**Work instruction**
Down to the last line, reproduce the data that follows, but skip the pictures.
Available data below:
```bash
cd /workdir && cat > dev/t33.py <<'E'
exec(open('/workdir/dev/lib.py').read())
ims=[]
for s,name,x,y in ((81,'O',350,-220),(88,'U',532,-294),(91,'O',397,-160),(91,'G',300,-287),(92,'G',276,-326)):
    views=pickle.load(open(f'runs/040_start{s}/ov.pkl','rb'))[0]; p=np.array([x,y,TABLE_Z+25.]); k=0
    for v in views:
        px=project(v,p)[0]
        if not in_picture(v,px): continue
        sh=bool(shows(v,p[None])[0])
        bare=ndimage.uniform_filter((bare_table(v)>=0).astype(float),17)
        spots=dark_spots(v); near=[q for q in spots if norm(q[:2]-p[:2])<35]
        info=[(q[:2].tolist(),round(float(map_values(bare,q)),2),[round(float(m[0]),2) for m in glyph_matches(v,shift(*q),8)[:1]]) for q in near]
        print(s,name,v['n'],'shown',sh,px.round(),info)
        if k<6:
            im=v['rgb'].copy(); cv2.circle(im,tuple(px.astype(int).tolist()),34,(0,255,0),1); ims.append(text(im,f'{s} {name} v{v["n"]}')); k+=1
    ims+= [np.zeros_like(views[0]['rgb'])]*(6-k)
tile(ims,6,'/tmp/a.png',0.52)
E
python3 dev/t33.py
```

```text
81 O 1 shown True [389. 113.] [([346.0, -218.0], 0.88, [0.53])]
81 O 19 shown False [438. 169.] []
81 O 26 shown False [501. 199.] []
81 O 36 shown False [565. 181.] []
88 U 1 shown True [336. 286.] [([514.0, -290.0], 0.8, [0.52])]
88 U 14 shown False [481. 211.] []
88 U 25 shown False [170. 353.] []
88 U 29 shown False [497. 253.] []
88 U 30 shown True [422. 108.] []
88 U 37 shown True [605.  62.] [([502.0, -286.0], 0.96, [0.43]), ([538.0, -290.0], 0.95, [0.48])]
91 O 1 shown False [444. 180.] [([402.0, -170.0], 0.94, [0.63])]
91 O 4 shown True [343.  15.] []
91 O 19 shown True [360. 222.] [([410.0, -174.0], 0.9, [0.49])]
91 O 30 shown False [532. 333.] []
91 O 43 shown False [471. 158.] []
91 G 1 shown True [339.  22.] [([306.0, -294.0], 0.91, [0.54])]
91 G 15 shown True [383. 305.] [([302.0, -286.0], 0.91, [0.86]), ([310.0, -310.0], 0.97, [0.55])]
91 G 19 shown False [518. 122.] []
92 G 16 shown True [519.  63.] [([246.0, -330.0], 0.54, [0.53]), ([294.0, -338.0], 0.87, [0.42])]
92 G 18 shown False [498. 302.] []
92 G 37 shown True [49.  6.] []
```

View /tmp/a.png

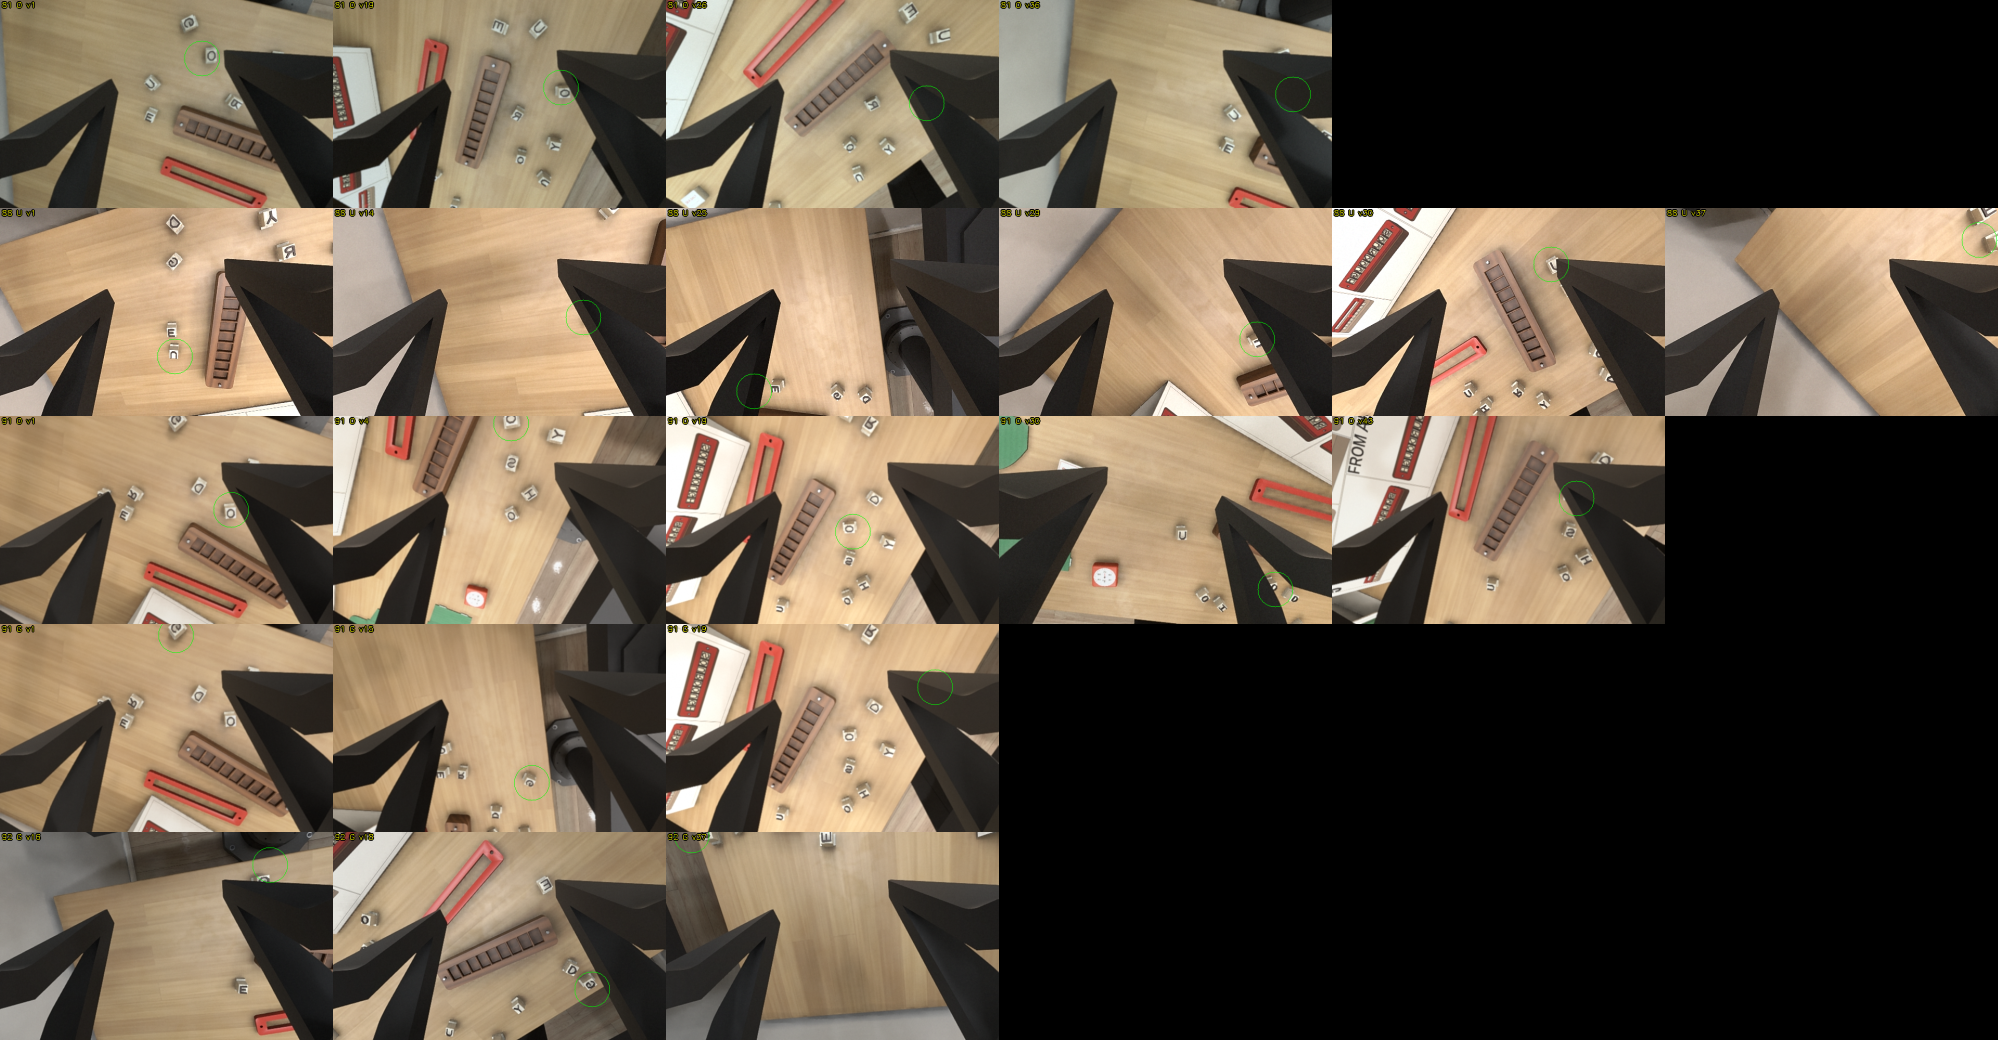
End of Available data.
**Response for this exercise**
```bash
cd /workdir && cat > dev/t33.py <<'E'
exec(open('/workdir/dev/lib.py').read())
ims=[]
for s,name,x,y in ((81,'O',350,-220),(88,'U',532,-294),(91,'O',397,-160),(91,'G',300,-287),(92,'G',276,-326)):
    views=pickle.load(open(f'runs/040_start{s}/ov.pkl','rb'))[0]; p=np.array([x,y,TABLE_Z+25.]); k=0
    for v in views:
        px=project(v,p)[0]
        if not in_picture(v,px): continue
        sh=bool(shows(v,p[None])[0])
        bare=ndimage.uniform_filter((bare_table(v)>=0).astype(float),17)
        spots=dark_spots(v); near=[q for q in spots if norm(q[:2]-p[:2])<35]
        info=[(q[:2].tolist(),round(float(map_values(bare,q)),2),[round(float(m[0]),2) for m in glyph_matches(v,shift(*q),8)[:1]]) for q in near]
        print(s,name,v['n'],'shown',sh,px.round(),info)
        if k<6:
            im=v['rgb'].copy(); cv2.circle(im,tuple(px.astype(int).tolist()),34,(0,255,0),1); ims.append(text(im,f'{s} {name} v{v["n"]}')); k+=1
    ims+= [np.zeros_like(views[0]['rgb'])]*(6-k)
tile(ims,6,'/tmp/a.png',0.52)
E
python3 dev/t33.py
```

```text
81 O 1 shown True [389. 113.] [([346.0, -218.0], 0.88, [0.53])]
81 O 19 shown False [438. 169.] []
81 O 26 shown False [501. 199.] []
81 O 36 shown False [565. 181.] []
88 U 1 shown True [336. 286.] [([514.0, -290.0], 0.8, [0.52])]
88 U 14 shown False [481. 211.] []
88 U 25 shown False [170. 353.] []
88 U 29 shown False [497. 253.] []
88 U 30 shown True [422. 108.] []
88 U 37 shown True [605.  62.] [([502.0, -286.0], 0.96, [0.43]), ([538.0, -290.0], 0.95, [0.48])]
91 O 1 shown False [444. 180.] [([402.0, -170.0], 0.94, [0.63])]
91 O 4 shown True [343.  15.] []
91 O 19 shown True [360. 222.] [([410.0, -174.0], 0.9, [0.49])]
91 O 30 shown False [532. 333.] []
91 O 43 shown False [471. 158.] []
91 G 1 shown True [339.  22.] [([306.0, -294.0], 0.91, [0.54])]
91 G 15 shown True [383. 305.] [([302.0, -286.0], 0.91, [0.86]), ([310.0, -310.0], 0.97, [0.55])]
91 G 19 shown False [518. 122.] []
92 G 16 shown True [519.  63.] [([246.0, -330.0], 0.54, [0.53]), ([294.0, -338.0], 0.87, [0.42])]
92 G 18 shown False [498. 302.] []
92 G 37 shown True [49.  6.] []
```

View /tmp/a.png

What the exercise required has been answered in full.